Our columnist says our graduates have been left begging for work. Picture: Chris Ison/PA
Our columnist says our graduates have been left begging for work. Picture: Chris Ison/PA

He did not just chase dream jobs either. He applied for everything: shops, supermarkets, McDonald’s, Superdrug, and pubs. He has spent years working in hospitality, but even there, silence. Not even a “thanks for applying”.

It was brutal watching him lose confidence, start questioning whether he should have stayed at Asda instead of going to university in the first place. More educated now, yes, but somehow worse off.

“I was just fed up,” he said. “It is soul-destroying. You spend years doing what you are told will get you a good job, and then nobody even replies to your applications. It makes you wonder what the point of it all was.”

So why is this happening?

According to the Economics Observatory, a UK-based project that connects academic research with government policy to make sense of big economic questions, unemployment is climbing, hitting its highest level since the pandemic.

Some say it is because companies are tightening up ahead of changes to National Insurance contributions and minimum wage rises. Others point to the growing impact of AI, shrinking entry-level opportunities before people even get a foot in the door.

With nowhere else to turn, he went to the Job Centre, desperate for guidance. He was told it is “the biggest job drought we have ever seen” and to keep applying and come back in three weeks.
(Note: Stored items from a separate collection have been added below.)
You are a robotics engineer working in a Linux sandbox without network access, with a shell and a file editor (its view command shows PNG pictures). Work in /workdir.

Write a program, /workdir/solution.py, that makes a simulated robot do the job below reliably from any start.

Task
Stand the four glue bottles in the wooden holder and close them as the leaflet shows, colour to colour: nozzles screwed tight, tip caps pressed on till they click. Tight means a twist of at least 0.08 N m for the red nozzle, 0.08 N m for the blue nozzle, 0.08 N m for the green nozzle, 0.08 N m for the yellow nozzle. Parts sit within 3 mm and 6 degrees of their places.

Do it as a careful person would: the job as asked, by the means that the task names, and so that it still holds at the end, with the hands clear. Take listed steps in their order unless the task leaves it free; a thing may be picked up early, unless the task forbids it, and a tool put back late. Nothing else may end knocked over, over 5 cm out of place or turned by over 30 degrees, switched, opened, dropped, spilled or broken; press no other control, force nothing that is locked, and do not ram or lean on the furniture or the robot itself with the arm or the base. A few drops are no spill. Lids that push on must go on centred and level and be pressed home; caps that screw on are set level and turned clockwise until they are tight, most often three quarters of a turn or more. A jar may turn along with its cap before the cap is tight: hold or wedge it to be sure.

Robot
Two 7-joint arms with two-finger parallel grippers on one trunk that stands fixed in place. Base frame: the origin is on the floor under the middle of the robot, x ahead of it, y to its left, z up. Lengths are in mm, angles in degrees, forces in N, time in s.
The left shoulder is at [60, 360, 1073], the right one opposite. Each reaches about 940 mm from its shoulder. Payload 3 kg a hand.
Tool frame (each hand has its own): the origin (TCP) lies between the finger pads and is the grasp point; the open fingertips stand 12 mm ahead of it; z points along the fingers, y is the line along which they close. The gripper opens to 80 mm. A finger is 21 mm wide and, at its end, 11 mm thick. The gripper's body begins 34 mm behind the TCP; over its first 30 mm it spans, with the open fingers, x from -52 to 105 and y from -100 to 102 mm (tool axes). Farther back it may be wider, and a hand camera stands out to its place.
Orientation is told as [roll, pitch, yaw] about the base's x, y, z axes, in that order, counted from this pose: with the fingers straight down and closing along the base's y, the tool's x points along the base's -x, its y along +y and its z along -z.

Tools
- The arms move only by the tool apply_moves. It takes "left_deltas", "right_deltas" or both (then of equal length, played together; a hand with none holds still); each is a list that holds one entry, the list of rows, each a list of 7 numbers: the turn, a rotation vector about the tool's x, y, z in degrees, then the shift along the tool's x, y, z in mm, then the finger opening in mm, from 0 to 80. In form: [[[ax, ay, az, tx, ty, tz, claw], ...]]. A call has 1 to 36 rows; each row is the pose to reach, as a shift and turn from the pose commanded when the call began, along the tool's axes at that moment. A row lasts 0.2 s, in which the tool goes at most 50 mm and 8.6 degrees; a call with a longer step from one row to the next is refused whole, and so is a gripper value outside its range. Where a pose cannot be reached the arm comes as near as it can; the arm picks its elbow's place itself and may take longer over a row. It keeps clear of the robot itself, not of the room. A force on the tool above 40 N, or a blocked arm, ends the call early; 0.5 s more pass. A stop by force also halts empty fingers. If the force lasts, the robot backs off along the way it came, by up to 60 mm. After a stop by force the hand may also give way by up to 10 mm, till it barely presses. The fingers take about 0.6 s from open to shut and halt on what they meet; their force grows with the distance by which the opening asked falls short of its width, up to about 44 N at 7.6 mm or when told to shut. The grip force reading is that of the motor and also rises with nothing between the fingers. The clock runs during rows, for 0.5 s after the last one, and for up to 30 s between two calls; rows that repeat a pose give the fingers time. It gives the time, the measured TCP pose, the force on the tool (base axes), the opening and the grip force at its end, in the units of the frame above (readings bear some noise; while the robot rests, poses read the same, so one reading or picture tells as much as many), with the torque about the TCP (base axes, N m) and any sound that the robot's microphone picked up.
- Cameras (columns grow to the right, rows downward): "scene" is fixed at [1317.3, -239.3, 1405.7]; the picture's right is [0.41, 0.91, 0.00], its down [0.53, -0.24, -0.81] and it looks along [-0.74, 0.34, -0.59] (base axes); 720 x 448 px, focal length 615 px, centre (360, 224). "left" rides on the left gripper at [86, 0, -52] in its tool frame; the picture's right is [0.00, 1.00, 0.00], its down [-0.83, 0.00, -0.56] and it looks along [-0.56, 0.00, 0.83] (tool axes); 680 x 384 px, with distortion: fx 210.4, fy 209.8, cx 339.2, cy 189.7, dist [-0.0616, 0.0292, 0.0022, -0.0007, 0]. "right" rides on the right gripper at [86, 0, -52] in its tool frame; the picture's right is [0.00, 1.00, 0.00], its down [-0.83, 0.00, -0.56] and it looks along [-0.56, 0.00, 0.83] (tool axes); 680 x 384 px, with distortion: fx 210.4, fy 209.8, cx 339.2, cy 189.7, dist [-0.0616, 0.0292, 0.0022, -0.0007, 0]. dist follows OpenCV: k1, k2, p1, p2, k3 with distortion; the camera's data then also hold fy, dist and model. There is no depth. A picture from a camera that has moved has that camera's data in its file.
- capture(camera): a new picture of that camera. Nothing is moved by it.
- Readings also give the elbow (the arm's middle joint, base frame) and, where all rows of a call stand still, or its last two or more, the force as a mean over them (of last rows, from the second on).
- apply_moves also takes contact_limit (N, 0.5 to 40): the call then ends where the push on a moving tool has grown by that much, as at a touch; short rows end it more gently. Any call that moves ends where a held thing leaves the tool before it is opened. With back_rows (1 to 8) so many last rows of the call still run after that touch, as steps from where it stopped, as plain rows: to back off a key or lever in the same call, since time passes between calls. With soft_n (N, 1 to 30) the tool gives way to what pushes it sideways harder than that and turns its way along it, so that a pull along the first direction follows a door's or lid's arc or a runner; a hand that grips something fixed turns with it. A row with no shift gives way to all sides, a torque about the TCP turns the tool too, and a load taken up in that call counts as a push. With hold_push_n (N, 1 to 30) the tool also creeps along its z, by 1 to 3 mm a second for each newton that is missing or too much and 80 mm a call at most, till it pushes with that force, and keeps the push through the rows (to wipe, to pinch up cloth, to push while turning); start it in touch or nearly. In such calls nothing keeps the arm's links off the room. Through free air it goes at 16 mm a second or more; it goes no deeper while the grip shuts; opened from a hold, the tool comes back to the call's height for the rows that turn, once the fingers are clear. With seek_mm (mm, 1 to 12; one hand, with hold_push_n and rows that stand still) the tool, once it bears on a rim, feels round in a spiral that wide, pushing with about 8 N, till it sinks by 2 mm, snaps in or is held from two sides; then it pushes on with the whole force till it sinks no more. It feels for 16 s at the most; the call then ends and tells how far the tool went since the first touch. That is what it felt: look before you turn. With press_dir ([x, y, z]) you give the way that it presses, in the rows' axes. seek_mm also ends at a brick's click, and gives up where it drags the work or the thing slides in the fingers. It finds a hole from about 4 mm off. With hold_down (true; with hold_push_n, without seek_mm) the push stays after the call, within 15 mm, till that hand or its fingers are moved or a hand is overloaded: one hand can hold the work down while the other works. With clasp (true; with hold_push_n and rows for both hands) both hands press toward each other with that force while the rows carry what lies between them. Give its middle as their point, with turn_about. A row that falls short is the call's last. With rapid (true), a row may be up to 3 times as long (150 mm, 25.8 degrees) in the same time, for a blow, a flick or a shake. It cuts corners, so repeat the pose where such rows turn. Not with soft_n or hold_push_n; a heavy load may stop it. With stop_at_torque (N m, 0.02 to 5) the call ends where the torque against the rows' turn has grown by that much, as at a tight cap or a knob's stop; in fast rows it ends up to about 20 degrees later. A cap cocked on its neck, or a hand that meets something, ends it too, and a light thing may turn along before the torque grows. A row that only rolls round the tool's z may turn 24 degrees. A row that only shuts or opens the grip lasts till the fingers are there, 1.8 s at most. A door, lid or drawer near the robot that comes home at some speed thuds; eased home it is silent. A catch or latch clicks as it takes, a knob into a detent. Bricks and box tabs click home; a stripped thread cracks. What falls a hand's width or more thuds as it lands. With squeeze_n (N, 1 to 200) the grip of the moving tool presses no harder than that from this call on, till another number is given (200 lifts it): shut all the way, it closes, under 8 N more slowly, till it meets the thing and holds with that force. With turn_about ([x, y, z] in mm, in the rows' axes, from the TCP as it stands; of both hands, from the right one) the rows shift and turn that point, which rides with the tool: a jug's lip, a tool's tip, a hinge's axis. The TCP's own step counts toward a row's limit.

Exactly what you want to hear when you are already at rock bottom.

Then, out of the blue, he got a response to one of the many applications he had sent through Indeed: a trial shift, an interview, and finally, an offer for an admin and data role. The relief was enormous, for him, for me and for our families.

But even with that win, he still feels defeated. Why could he not get a job in the industry he studied for? Why was he not good enough? What did he do wrong?

I do not have those answers. What I do know is that he is not alone. This is not one person’s bad luck; it is a generation-wide problem that we keep trying to ignore.

And if we are not careful, we will lose a whole wave of bright, qualified people before they even get started.

We will lose their potential, not because they are lazy or entitled, but because the job market would rather pay for cheap, careless AI output than invest in real human talent. Many will end up back in hospitality or retail, doing honest, necessary work, but shut out from the careers they trained and hoped for.